CAMPOBASSO. La storia, intesa quale racconto cronologico degli eventi, dovrebbe essere raccontata per quello che è, senza mistificazioni ed utilizzi strumentali. Per anni i testi scolastici imposti dalla nomenclatura accademica hanno calato il sipario su una delle più grandi tragedie subite dal popolo italiano, in particolare dalle popolazioni istriane e dalmate, ad opera delle milizie partigiane iugoslave di Tito, nella totale indifferenza delle potenze militari dell’epoca. Migliaia di connazionali uccisi barbaramente e gettati nelle foibe, cavità carsiche, tecnicamente definite “inghiottitoi”, ancora vivi. Tantissimi altri costretti ad essere esuli in Patria, spogliati del diritto di definirsi e soprattutto di sentirsi ITALIANI.
« Ancora adesso la notte ho gli incubi, al ricordo di come l’abbiamo trovata: mani legate dietro alla schiena, tutto aperto sul seno il golfino di lana tirolese comperatoci da papà la volta che ci aveva portate sulle Dolomiti, tutti i vestiti tirati sopra all’addome… Solo il viso mi sembrava abbastanza sereno. Ho cercato di guardare se aveva dei colpi di arma da fuoco, ma non aveva niente; sono convinta che l’abbiano gettata giù ancora viva. Mentre stavo lì, cercando di ricomporla, una signora si è avvicinata e mi ha detto: “Signorina non le dico il mio nome, ma io quel pomeriggio, dalla mia casa che era vicina alla scuola, dalle imposte socchiuse, ho visto sua sorella legata ad un tavolo e delle belve abusare di lei; alla sera poi ho sentito anche i suoi lamenti: invocava la mamma e chiedeva acqua, ma non ho potuto fare niente, perché avevo paura anch’io” »
E’ il racconto di Licia Cossetto, sorella di Norma, un ragazza di 23 anni, arrestata, violentata e poi infoibata per non aver mai rinnegato di essere ITALIANA. Di seguito il testo delle motivazioni con le quali Le hanno giustamente attribuito la medaglia d’oro al valore civile:
«Giovane studentessa istriana, catturata e imprigionata dai partigiani slavi, veniva lungamente seviziata e violentata dai suoi carcerieri e poi barbaramente gettata in una foiba. Luminosa testimonianza di coraggio e di amor patrio».

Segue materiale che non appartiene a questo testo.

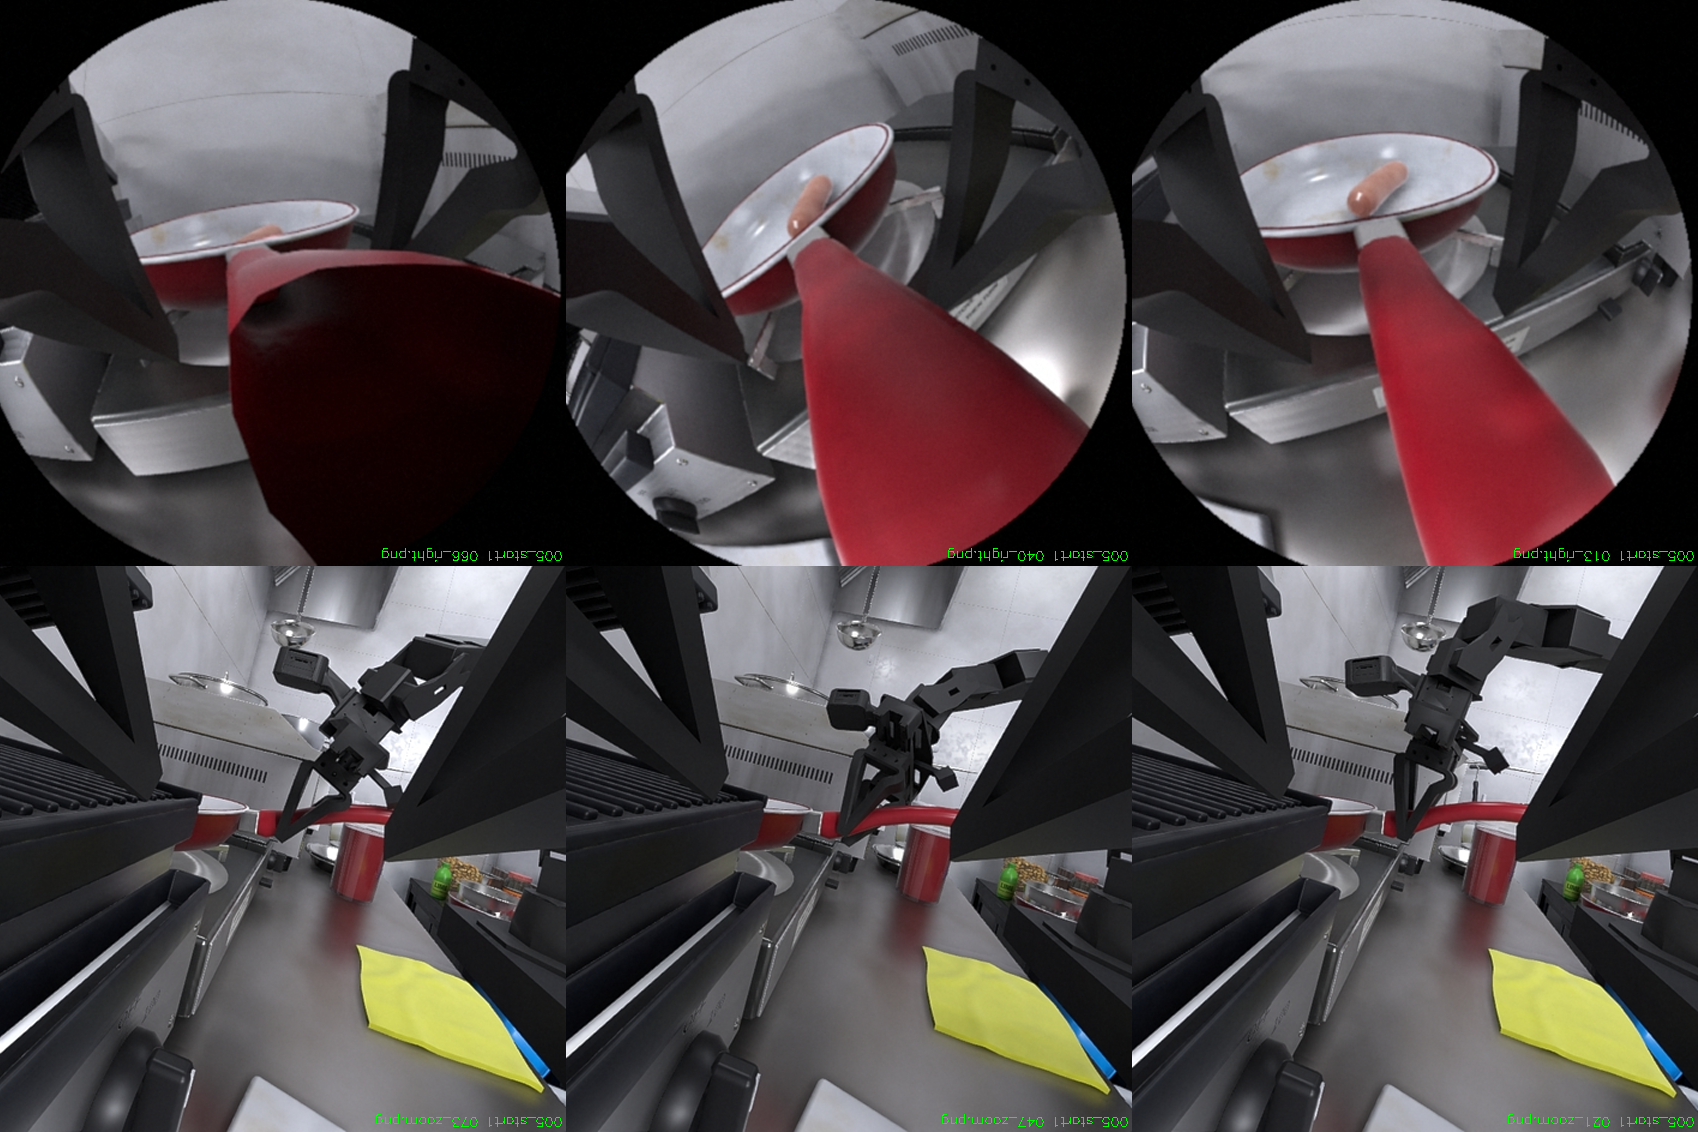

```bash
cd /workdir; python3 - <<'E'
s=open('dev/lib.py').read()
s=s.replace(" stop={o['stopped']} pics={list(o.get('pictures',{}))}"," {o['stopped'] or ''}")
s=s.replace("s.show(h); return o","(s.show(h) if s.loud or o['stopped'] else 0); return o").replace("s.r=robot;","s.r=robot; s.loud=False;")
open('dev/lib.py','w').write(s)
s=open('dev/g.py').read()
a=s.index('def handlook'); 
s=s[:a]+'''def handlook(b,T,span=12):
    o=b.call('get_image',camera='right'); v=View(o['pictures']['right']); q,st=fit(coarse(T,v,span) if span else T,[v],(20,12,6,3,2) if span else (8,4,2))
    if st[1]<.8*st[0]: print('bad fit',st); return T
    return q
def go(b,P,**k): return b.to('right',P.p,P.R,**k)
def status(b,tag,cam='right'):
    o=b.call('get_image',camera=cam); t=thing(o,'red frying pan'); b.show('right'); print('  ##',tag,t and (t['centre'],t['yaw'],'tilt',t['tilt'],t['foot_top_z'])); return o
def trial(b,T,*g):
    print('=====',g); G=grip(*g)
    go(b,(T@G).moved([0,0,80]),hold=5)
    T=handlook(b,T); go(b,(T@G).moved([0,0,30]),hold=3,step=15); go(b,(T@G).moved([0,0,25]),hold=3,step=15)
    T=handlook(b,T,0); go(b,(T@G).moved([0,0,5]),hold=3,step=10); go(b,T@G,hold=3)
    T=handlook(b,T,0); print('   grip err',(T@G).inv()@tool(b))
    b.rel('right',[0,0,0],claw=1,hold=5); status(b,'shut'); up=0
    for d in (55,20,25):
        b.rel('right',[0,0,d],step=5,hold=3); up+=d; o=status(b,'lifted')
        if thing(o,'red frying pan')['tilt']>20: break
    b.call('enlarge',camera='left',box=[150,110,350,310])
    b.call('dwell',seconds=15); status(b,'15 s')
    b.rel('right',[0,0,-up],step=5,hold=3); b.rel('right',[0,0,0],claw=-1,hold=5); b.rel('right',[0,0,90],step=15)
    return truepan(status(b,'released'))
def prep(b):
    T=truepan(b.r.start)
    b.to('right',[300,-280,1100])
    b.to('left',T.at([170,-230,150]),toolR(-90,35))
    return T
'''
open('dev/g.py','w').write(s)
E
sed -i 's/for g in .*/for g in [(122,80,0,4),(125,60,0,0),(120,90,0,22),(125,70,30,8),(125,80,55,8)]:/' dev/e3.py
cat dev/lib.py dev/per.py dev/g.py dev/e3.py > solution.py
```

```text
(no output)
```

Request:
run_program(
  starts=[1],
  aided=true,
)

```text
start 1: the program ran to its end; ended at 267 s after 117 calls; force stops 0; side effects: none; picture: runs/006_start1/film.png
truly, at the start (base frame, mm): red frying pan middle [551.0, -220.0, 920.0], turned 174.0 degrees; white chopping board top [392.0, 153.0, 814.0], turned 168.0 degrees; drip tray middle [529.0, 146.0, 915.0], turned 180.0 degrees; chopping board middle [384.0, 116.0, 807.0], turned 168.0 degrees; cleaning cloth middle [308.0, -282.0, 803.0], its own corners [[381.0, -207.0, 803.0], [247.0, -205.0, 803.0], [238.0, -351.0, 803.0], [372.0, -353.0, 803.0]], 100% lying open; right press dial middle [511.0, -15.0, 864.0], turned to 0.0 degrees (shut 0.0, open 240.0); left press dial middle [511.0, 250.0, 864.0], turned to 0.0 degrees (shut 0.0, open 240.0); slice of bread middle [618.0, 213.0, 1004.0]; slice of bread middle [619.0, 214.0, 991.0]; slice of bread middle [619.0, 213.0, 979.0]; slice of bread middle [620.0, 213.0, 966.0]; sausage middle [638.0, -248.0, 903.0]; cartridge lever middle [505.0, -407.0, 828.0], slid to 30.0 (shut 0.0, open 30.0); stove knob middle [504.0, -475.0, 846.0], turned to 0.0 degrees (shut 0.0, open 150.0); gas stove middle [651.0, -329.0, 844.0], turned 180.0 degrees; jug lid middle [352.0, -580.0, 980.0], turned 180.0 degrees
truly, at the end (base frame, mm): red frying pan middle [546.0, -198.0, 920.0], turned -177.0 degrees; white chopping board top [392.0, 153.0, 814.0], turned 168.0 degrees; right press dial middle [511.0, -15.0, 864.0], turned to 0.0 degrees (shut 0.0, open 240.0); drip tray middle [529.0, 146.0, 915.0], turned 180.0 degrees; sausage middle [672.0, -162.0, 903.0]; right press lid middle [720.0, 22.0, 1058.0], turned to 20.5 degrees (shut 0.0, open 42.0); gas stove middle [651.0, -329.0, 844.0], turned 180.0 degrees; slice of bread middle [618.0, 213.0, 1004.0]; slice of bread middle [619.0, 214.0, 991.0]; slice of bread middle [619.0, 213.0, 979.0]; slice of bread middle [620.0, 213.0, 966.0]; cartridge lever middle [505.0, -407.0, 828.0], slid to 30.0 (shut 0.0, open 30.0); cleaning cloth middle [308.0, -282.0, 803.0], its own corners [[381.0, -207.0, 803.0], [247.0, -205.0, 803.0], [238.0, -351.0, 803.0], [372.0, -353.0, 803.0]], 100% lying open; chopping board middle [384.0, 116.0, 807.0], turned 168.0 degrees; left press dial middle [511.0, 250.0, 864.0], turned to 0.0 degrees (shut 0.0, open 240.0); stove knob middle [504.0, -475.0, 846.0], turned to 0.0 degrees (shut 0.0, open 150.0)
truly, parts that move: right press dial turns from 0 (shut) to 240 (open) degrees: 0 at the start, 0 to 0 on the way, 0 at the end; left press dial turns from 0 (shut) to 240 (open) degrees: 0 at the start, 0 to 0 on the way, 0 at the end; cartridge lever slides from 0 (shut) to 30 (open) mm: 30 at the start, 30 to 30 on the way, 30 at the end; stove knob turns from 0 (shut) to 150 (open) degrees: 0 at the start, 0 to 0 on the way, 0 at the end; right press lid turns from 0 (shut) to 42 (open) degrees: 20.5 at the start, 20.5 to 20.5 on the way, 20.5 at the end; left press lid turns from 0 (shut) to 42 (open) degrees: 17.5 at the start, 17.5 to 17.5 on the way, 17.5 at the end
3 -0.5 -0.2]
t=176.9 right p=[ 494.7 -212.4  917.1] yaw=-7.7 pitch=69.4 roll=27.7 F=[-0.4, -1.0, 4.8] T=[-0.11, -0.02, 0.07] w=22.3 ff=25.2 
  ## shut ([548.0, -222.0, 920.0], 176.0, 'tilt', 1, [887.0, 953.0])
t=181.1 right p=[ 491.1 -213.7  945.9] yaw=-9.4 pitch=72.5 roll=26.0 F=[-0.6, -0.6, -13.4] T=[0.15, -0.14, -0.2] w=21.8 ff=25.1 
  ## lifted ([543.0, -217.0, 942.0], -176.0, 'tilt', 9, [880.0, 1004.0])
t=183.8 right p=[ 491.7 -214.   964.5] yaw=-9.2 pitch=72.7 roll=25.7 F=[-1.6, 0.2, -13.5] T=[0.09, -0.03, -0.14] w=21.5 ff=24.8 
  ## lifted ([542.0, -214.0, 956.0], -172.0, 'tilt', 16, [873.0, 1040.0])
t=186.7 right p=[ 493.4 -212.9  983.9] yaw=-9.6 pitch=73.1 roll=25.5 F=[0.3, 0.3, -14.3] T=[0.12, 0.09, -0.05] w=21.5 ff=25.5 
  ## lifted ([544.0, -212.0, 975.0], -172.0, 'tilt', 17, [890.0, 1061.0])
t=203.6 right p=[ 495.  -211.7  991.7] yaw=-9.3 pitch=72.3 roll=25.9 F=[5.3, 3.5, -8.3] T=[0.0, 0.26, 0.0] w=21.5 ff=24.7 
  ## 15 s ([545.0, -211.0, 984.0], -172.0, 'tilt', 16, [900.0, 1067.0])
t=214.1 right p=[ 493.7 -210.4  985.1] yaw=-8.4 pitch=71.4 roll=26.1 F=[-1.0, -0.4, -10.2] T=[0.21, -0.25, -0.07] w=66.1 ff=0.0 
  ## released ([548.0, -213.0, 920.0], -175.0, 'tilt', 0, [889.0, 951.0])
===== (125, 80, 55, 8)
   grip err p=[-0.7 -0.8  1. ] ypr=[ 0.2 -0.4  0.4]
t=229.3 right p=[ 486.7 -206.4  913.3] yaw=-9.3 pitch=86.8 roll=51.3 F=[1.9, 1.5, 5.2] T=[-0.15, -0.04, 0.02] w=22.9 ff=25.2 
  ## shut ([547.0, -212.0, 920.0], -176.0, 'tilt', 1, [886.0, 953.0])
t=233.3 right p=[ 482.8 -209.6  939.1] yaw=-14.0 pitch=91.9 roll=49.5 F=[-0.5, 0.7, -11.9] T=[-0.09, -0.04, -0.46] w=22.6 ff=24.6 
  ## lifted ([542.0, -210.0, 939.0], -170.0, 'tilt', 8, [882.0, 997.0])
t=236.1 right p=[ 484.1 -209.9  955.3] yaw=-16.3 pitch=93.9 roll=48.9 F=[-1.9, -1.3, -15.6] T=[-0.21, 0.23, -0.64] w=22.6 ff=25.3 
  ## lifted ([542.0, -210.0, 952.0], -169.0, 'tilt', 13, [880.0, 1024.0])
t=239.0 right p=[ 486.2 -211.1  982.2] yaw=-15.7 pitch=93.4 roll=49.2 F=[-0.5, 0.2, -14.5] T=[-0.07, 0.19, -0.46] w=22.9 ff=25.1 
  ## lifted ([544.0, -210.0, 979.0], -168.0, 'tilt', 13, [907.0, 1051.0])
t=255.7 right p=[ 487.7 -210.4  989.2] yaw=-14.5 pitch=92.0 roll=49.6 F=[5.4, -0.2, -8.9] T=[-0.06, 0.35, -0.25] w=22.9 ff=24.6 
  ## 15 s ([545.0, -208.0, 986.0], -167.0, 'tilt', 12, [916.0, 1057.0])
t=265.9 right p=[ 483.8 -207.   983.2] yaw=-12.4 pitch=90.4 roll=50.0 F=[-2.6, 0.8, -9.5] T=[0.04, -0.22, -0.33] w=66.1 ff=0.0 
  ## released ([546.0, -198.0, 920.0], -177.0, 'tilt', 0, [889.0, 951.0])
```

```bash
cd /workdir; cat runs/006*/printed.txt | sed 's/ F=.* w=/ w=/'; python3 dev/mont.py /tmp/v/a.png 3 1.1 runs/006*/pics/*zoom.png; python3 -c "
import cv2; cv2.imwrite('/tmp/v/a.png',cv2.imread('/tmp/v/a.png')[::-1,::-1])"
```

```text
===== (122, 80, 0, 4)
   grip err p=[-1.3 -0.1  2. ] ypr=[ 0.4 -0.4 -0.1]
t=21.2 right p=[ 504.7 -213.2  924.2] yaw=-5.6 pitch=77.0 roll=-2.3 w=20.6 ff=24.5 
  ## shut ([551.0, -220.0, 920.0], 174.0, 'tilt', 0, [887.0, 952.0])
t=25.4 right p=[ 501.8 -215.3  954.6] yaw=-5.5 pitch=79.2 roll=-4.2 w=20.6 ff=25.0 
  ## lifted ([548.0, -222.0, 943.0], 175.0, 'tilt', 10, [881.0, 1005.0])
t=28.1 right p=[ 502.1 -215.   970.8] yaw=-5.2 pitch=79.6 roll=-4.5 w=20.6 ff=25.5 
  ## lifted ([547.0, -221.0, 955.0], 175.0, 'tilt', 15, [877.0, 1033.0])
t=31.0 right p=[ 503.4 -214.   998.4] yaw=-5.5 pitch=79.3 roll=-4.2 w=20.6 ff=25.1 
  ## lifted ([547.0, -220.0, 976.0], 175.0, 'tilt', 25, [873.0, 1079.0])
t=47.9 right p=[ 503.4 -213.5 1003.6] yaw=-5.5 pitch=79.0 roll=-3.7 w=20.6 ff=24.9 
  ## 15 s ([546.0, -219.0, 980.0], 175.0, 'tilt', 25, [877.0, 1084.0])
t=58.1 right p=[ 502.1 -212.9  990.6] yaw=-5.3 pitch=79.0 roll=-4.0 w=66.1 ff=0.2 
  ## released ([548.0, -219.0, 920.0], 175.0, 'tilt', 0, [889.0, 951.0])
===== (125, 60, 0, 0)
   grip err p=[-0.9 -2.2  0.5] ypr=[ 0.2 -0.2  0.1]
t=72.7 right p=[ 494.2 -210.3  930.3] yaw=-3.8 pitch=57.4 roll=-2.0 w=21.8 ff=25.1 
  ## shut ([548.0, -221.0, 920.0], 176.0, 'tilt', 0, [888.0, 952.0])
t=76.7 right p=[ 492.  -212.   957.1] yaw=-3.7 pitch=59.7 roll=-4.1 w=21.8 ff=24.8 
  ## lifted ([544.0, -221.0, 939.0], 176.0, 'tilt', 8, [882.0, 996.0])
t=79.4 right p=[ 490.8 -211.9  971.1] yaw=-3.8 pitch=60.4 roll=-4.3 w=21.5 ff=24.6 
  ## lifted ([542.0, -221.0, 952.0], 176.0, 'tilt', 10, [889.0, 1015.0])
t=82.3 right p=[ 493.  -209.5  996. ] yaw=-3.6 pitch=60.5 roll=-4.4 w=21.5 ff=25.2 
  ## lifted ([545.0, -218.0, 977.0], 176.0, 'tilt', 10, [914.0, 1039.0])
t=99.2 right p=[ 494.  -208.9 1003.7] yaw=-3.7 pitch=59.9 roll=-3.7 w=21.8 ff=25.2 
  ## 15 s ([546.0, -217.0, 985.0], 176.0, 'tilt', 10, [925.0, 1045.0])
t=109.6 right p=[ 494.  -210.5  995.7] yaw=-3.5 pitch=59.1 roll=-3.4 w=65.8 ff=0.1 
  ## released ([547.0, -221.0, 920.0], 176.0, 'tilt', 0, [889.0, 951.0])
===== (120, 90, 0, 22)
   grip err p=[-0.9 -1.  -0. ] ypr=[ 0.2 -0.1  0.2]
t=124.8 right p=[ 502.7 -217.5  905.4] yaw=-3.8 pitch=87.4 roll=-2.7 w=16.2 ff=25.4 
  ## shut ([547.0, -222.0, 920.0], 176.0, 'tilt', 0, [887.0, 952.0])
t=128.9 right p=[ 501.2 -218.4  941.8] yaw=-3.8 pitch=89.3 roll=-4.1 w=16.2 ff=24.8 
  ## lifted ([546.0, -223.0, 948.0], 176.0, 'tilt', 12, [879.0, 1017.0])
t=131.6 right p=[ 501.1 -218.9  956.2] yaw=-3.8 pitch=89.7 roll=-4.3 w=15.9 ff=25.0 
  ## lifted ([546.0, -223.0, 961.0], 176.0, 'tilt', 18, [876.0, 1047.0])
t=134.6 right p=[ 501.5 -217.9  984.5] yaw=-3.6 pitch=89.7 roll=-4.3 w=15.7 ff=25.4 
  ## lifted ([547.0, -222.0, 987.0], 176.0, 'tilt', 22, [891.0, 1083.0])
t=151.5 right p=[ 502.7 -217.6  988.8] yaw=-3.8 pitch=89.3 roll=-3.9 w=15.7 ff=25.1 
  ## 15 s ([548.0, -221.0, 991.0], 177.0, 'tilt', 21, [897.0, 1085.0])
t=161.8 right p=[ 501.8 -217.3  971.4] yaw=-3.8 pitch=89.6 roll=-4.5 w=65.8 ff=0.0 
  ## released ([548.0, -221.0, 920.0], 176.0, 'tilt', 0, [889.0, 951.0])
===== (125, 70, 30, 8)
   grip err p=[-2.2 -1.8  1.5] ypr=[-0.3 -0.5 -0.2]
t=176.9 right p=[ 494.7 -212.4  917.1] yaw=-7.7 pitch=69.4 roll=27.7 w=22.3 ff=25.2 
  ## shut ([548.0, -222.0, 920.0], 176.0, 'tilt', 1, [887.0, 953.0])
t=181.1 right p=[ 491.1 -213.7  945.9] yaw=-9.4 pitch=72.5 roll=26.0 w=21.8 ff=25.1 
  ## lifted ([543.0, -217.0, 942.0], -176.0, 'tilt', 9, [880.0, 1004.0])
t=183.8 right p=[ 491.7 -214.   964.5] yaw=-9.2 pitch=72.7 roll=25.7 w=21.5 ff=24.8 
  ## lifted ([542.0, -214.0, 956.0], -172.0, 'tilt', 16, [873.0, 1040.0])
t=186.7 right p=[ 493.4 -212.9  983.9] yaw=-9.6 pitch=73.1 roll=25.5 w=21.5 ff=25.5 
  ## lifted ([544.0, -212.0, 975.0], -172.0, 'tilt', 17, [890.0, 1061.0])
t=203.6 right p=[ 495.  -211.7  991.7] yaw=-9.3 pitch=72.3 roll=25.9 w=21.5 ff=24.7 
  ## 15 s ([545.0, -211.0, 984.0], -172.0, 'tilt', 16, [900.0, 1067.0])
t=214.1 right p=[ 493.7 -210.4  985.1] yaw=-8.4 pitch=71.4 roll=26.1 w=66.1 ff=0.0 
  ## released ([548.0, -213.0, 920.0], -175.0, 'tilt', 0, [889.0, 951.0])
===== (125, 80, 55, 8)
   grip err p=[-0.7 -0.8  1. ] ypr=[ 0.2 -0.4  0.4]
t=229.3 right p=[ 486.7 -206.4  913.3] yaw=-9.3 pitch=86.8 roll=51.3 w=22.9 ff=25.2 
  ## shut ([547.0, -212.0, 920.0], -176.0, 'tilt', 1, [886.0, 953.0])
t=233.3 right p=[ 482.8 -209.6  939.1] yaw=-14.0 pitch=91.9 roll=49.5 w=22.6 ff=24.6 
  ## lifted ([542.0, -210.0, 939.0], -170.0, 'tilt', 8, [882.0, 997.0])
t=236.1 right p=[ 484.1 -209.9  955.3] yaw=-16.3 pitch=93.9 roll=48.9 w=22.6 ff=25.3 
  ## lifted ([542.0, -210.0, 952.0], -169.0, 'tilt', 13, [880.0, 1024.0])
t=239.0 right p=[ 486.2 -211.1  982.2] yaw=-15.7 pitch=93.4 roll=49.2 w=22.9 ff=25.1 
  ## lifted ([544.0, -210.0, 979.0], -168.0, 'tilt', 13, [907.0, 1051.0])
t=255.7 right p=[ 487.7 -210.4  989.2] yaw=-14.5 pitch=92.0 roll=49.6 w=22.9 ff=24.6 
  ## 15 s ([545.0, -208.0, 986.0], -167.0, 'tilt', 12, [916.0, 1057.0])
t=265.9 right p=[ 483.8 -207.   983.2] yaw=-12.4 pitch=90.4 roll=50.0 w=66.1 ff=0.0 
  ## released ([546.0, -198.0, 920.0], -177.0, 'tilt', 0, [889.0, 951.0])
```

Oggi l’Italia ricorda i martiri delle foibe, e con essi ricorda il sacrificio di Norma.
Grazie ad una legge del 2005 l’immane tragedia delle foibe è divenuta ricorrenza istituzionale.
Meglio tardi che mai. A noi il compito di ricordare alle generazioni future questa macabra pagina della storia italiana e l’insegnamento che ne deriva: Orgogliosi di essere italiani.